The UK government has tightened the tax net on wealthy foreign shipowners living in London.

But will this necessarily spark a rush to the airport departure gates?

Non-domiciled or non-dom status has often been used by billionaires who live in London but do not consider Britain their permanent home, with foreign income and gains exempted from UK taxation.

From April next year, the tax treatment will change.

The last big shake-up was in 2017, when a 15-year “cap” was introduced, limiting the number of years a non-dom could benefit under the rules.

Now this regime will only be available for four years.

After this, individuals will be taxed on their worldwide income and gains in line with the normal tax rules for UK residents.

It is a sensitive subject, with shipping players unwilling to speak on the record.

But TradeWinds is told London-based shipowners now tend to use family trusts more than their non-dom status to shield wealth from the tax man.

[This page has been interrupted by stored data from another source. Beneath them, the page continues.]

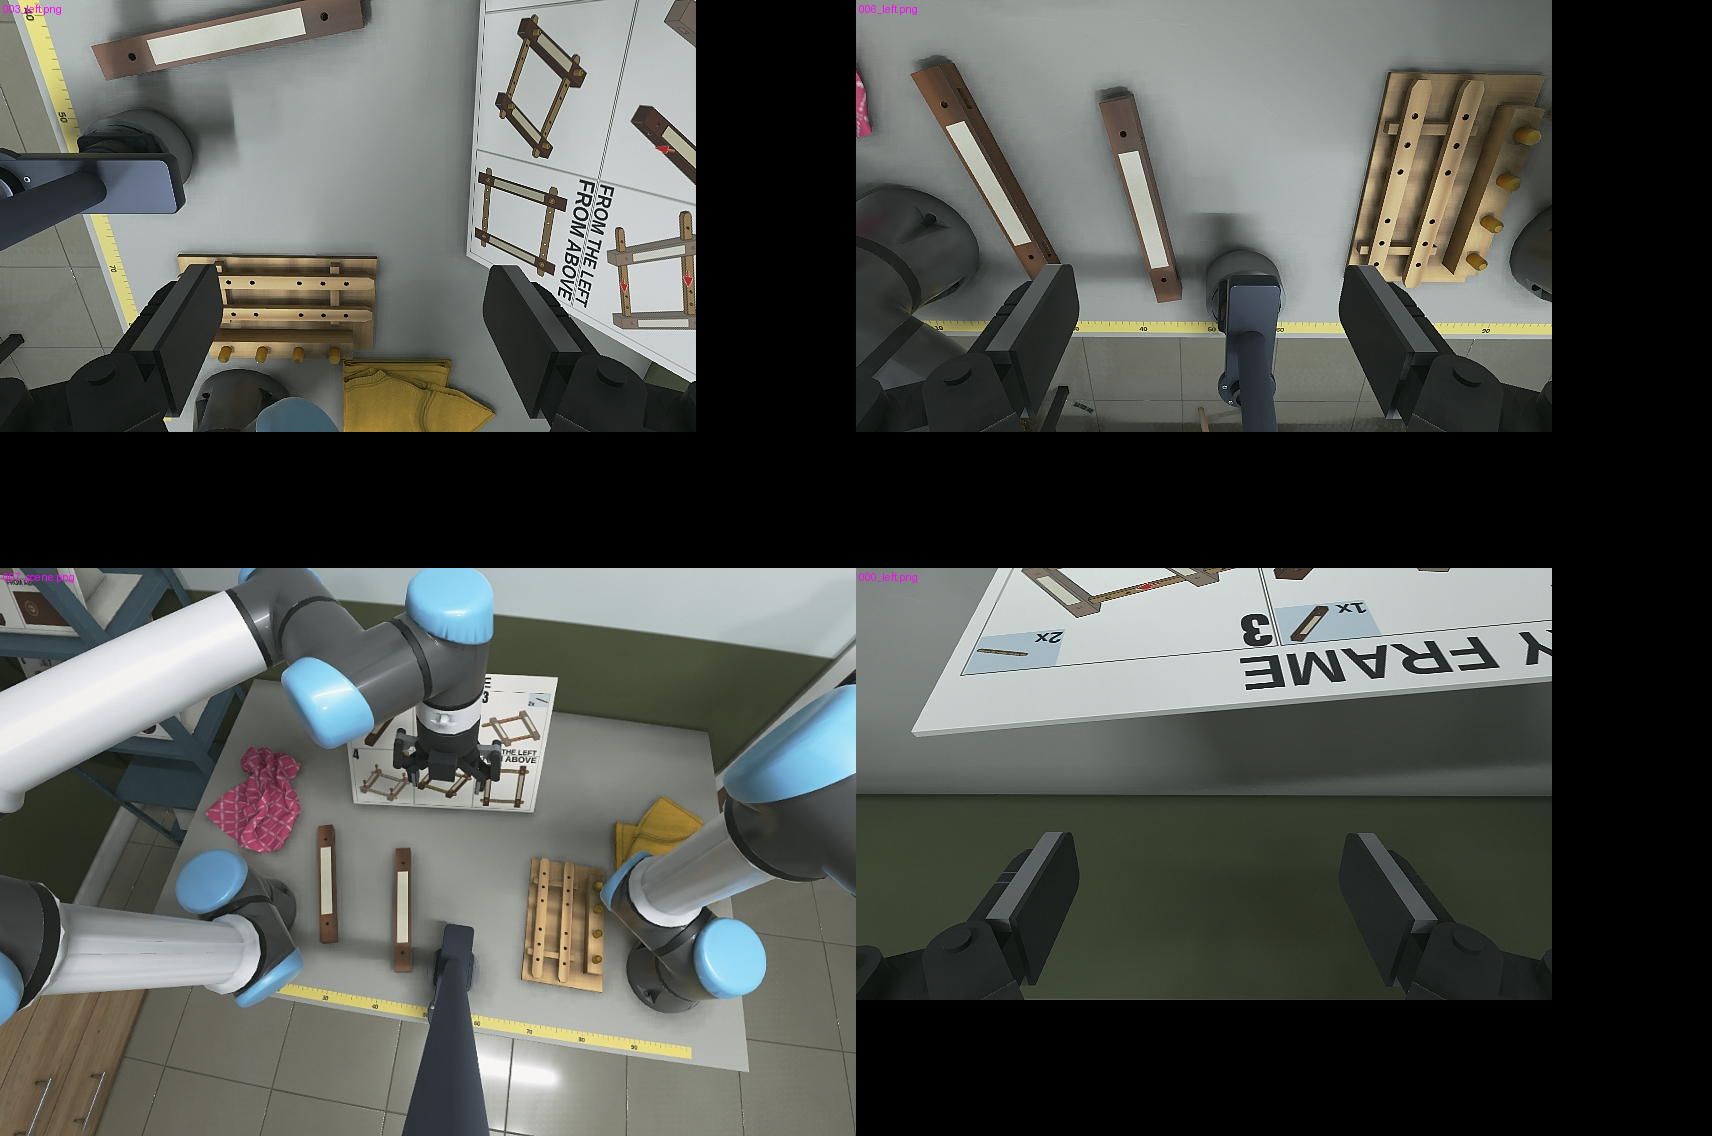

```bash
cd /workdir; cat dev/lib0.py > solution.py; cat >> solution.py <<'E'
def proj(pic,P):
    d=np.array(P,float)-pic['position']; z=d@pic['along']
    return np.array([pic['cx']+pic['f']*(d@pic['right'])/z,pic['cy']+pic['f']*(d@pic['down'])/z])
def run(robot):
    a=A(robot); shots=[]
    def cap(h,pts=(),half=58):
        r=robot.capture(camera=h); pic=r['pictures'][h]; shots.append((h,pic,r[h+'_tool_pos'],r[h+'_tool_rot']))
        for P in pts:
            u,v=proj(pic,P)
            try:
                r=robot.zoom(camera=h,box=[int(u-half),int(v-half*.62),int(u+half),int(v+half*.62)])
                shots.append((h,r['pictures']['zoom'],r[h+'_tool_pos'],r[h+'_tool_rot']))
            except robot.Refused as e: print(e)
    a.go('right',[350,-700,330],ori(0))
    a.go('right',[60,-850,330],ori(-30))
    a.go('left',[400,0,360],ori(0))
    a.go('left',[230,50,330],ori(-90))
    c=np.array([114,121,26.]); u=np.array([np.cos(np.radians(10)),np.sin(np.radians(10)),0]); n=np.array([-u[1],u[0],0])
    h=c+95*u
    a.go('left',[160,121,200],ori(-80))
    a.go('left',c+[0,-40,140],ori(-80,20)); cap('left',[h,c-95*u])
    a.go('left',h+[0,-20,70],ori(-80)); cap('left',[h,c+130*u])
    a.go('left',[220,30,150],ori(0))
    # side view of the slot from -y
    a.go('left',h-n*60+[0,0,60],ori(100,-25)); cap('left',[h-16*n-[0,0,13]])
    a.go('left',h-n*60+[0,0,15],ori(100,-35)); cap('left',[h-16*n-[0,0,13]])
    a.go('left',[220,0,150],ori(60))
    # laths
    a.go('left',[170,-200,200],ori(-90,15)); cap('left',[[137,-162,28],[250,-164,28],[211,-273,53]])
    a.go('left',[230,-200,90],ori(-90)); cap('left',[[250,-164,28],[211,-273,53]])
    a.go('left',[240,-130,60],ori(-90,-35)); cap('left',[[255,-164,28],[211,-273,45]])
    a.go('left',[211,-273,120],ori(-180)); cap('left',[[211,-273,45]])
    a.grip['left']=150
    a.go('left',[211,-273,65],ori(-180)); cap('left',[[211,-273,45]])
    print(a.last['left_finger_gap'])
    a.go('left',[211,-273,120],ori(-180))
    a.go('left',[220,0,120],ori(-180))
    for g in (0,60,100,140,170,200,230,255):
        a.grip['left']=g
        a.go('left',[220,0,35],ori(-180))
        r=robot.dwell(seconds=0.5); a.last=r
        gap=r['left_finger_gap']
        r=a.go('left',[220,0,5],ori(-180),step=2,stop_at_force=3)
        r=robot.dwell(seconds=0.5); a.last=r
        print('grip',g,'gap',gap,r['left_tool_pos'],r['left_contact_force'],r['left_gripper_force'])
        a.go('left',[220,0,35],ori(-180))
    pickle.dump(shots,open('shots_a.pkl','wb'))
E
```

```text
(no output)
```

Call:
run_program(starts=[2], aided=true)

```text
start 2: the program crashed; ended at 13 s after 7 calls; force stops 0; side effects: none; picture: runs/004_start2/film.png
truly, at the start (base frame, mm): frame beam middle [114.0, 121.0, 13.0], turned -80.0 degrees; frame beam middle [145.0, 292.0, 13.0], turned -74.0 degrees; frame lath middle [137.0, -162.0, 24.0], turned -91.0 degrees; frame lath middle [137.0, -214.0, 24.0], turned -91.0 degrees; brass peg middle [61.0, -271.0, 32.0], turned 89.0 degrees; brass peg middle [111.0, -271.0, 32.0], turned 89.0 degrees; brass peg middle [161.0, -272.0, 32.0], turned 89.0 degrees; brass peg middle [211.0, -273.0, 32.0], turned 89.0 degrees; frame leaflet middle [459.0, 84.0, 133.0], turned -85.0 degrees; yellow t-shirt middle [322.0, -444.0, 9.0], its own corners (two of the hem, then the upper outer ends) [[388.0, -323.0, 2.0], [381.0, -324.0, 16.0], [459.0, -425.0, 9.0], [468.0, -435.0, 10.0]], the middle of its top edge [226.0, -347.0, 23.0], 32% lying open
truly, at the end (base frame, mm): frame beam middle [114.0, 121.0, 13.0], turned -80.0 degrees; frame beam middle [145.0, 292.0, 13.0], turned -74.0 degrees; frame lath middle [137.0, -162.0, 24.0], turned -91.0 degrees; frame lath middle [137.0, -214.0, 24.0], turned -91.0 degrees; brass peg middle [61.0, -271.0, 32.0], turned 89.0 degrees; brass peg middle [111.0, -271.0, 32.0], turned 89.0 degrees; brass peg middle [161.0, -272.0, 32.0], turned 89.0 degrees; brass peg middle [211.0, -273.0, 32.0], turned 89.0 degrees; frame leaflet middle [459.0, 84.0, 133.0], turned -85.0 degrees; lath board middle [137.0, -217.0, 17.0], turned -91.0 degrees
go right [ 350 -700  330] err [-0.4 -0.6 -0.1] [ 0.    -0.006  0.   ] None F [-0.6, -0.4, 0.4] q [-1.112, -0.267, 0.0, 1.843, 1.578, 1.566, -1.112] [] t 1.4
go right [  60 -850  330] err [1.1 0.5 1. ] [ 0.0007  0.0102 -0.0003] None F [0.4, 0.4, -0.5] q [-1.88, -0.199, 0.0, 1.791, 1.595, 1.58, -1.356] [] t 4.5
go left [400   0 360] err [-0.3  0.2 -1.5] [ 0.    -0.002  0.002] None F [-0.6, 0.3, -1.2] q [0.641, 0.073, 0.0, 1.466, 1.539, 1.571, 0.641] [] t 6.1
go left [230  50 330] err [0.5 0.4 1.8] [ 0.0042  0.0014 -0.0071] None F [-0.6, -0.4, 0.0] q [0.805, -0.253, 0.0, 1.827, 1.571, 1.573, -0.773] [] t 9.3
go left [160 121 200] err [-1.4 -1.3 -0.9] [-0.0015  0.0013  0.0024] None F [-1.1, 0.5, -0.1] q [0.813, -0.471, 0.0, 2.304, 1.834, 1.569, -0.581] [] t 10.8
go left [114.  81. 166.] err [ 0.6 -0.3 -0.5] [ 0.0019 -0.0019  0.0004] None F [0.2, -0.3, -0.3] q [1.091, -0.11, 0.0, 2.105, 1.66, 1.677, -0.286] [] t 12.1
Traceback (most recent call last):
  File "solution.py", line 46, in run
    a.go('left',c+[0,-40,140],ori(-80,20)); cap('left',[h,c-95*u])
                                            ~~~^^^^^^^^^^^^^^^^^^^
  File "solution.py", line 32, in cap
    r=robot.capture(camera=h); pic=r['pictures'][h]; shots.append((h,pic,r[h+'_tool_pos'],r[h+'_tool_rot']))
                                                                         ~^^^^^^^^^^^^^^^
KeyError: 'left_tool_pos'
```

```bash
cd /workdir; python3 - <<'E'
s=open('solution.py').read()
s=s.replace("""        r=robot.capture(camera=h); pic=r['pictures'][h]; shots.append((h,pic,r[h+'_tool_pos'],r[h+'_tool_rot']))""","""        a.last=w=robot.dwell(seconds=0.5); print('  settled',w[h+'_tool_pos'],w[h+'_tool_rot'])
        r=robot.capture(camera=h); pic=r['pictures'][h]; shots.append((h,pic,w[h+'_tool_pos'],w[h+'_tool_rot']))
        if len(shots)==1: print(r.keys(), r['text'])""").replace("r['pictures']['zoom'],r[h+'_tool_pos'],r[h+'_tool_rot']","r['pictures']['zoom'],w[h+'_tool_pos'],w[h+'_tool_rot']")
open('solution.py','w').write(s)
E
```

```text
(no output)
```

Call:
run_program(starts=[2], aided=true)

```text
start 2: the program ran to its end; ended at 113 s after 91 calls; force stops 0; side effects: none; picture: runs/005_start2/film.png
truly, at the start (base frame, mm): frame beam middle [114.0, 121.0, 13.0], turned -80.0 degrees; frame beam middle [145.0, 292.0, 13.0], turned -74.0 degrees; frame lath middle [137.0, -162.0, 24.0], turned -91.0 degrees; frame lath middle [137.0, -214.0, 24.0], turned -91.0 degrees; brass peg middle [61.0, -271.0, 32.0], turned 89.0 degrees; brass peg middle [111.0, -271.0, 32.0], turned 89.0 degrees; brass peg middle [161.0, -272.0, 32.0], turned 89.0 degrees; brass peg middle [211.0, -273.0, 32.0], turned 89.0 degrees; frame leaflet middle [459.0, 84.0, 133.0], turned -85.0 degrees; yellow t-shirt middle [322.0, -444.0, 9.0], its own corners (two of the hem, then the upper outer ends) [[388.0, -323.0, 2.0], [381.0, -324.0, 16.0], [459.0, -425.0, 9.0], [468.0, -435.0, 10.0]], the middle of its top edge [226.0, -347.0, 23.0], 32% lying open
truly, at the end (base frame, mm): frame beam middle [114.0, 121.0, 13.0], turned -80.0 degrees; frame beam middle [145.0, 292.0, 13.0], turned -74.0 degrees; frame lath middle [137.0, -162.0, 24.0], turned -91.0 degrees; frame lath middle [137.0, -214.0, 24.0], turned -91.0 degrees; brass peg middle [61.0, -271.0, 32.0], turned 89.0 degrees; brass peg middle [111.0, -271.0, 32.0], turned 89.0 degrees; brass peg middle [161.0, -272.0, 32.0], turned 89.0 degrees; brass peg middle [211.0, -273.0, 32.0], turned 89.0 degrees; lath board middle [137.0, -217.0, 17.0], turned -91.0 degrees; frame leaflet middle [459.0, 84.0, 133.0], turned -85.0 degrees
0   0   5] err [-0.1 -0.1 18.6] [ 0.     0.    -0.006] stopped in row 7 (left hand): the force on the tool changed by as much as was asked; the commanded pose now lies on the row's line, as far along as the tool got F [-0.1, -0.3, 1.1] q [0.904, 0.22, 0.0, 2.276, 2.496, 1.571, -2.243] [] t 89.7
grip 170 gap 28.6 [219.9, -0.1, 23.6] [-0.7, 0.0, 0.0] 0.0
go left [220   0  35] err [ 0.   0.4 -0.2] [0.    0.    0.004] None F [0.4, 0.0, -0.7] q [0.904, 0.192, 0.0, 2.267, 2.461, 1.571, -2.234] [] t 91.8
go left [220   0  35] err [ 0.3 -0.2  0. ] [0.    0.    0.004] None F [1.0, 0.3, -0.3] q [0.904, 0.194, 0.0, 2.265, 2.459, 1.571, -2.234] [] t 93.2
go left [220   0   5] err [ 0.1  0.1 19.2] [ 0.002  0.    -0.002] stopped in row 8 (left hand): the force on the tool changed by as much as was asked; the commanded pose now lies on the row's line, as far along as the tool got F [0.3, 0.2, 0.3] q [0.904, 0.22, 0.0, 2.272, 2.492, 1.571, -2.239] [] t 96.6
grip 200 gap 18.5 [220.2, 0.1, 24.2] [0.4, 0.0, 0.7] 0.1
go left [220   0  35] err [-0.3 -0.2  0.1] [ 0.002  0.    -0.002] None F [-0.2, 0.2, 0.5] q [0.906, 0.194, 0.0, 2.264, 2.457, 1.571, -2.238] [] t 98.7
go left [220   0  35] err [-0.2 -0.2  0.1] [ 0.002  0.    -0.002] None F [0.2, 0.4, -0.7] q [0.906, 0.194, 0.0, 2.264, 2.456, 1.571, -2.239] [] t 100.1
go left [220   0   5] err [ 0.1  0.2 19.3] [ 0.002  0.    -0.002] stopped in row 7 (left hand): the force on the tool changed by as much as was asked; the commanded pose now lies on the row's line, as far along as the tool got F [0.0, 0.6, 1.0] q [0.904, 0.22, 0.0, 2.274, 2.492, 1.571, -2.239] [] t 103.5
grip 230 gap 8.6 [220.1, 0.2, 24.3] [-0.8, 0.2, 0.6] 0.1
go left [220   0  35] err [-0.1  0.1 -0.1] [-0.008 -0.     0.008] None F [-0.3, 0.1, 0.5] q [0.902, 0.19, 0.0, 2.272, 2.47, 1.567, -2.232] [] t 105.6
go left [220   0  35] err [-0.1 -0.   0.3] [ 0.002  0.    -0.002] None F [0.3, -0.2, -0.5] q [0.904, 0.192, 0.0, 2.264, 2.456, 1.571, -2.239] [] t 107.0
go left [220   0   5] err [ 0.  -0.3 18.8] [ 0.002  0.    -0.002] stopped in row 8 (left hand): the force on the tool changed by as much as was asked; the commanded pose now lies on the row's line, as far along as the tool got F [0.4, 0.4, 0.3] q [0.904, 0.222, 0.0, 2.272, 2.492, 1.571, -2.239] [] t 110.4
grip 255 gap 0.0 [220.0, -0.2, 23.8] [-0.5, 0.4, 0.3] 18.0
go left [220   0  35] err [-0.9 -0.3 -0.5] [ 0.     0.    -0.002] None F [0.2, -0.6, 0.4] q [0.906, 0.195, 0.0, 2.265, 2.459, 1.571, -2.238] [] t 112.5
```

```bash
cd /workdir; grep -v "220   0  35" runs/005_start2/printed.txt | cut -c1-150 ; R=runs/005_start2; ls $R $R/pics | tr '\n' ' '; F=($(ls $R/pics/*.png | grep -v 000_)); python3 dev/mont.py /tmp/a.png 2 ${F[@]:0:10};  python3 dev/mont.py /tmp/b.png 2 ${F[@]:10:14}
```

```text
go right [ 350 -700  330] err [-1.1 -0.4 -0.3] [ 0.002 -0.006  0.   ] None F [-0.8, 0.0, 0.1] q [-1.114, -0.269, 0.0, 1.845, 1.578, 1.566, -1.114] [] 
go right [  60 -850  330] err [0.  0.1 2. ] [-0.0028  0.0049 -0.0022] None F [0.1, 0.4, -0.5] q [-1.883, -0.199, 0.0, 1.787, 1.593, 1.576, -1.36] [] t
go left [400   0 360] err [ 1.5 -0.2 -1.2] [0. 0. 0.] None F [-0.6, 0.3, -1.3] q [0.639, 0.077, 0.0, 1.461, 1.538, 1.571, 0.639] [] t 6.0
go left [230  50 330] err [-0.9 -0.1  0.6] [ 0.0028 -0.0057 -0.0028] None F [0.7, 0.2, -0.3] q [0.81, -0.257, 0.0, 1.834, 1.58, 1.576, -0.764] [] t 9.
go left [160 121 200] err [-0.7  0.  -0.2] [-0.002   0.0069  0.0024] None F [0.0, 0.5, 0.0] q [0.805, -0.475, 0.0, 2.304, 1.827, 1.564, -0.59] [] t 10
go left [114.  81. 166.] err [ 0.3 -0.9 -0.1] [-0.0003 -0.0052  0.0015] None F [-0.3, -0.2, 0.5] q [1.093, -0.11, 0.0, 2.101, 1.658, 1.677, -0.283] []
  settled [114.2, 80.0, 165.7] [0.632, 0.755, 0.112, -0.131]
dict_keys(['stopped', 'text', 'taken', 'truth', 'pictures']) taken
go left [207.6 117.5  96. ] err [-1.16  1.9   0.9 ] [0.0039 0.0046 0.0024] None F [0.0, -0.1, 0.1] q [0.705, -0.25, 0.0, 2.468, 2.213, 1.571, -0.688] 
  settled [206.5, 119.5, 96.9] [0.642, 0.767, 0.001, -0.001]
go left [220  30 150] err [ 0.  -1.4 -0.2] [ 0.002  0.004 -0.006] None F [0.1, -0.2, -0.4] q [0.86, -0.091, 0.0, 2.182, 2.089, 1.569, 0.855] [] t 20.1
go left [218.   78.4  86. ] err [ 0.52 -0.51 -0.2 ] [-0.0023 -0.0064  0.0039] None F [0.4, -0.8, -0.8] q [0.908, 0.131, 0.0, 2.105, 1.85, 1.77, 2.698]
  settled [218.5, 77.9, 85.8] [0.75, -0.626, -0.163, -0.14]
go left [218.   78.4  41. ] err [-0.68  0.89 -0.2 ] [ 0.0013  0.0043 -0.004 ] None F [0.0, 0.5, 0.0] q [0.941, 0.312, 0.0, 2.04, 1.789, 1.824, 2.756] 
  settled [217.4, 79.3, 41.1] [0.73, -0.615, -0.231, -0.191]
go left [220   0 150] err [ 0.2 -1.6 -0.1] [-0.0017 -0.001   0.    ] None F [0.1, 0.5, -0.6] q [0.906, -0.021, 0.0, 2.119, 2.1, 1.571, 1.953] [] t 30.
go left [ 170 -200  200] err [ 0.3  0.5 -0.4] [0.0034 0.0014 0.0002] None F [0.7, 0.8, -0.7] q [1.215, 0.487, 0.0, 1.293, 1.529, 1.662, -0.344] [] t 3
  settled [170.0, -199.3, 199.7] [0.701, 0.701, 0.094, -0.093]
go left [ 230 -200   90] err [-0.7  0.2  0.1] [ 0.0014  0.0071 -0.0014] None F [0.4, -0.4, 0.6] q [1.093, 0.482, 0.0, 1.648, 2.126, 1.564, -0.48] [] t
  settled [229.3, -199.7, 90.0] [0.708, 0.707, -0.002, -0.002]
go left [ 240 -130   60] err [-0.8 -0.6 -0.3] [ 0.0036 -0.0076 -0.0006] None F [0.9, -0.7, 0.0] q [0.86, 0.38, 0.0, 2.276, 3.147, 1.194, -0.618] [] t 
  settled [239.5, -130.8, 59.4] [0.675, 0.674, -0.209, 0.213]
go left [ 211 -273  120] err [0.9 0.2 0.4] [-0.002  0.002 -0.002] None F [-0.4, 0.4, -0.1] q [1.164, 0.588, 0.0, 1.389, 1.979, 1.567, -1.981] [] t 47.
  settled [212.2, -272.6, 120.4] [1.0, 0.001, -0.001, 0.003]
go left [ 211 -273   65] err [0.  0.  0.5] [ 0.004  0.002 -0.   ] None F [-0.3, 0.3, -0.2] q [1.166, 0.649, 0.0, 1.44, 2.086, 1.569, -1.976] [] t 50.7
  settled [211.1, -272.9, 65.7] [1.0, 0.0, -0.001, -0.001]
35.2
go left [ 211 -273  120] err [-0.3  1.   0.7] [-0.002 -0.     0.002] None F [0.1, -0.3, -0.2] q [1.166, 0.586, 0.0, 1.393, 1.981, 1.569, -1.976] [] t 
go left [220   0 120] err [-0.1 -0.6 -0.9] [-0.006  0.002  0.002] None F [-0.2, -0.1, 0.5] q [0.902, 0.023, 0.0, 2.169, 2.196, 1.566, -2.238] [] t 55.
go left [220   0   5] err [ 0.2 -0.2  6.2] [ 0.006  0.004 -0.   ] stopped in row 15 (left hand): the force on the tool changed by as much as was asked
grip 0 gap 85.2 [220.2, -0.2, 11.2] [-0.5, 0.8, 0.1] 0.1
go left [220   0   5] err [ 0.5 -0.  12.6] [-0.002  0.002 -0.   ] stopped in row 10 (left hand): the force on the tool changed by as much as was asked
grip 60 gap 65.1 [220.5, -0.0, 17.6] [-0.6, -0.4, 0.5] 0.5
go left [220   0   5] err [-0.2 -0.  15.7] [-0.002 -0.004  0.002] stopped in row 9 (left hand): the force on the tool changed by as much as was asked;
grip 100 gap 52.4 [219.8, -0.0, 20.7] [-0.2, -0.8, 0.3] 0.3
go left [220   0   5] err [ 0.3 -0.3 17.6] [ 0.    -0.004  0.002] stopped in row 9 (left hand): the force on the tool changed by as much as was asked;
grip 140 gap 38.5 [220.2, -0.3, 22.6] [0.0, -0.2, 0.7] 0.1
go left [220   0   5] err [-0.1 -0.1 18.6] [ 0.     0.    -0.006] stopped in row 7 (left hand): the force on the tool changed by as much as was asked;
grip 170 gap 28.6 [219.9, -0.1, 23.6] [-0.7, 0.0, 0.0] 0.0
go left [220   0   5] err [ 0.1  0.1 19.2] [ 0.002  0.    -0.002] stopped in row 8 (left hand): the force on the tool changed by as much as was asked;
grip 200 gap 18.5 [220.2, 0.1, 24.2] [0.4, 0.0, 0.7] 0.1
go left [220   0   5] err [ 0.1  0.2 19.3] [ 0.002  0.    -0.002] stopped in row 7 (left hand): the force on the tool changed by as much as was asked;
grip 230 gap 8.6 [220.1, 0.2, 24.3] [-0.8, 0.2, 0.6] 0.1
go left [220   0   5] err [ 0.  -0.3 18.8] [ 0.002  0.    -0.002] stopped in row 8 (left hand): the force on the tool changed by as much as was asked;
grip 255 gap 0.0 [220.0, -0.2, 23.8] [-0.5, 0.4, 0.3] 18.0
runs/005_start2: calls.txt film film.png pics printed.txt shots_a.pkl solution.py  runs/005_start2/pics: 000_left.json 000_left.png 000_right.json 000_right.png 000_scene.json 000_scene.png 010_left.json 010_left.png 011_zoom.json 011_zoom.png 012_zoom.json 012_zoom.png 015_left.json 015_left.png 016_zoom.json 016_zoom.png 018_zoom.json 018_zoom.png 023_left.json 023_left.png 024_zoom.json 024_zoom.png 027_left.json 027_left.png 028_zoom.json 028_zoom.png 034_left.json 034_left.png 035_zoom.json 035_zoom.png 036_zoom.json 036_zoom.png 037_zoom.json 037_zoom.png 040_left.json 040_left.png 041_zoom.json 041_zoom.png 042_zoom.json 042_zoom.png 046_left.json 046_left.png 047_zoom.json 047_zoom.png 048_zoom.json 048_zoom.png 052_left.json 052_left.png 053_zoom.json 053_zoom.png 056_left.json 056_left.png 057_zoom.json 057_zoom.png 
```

This means any effects of this month’s UK budget would be limited.

Still attractive?

One shipping source told TradeWinds the UK will remain attractive for new arrivals in the first four years, particularly if they dispose of assets within that period.

The UK may have the oldest non-dom regime in the world, dating from 1799, but there has been increased competition in this space, TradeWinds is told.

Wealthy individuals may look to Ireland, Italy, Greece, France and Spain as alternatives, the source added.

“This type of tax regime encourages a fiscal nomadism where individuals move through these jurisdictions every few years, perhaps inclined to invest less than they would have if settled for a decade or more,” the source said.

Nevertheless, the UK’s private client advisors will be very busy in the next year.

Swift action could be beneficial if owners need to set up a trust, redomicile a business or make any other new plans to pass on generational wealth.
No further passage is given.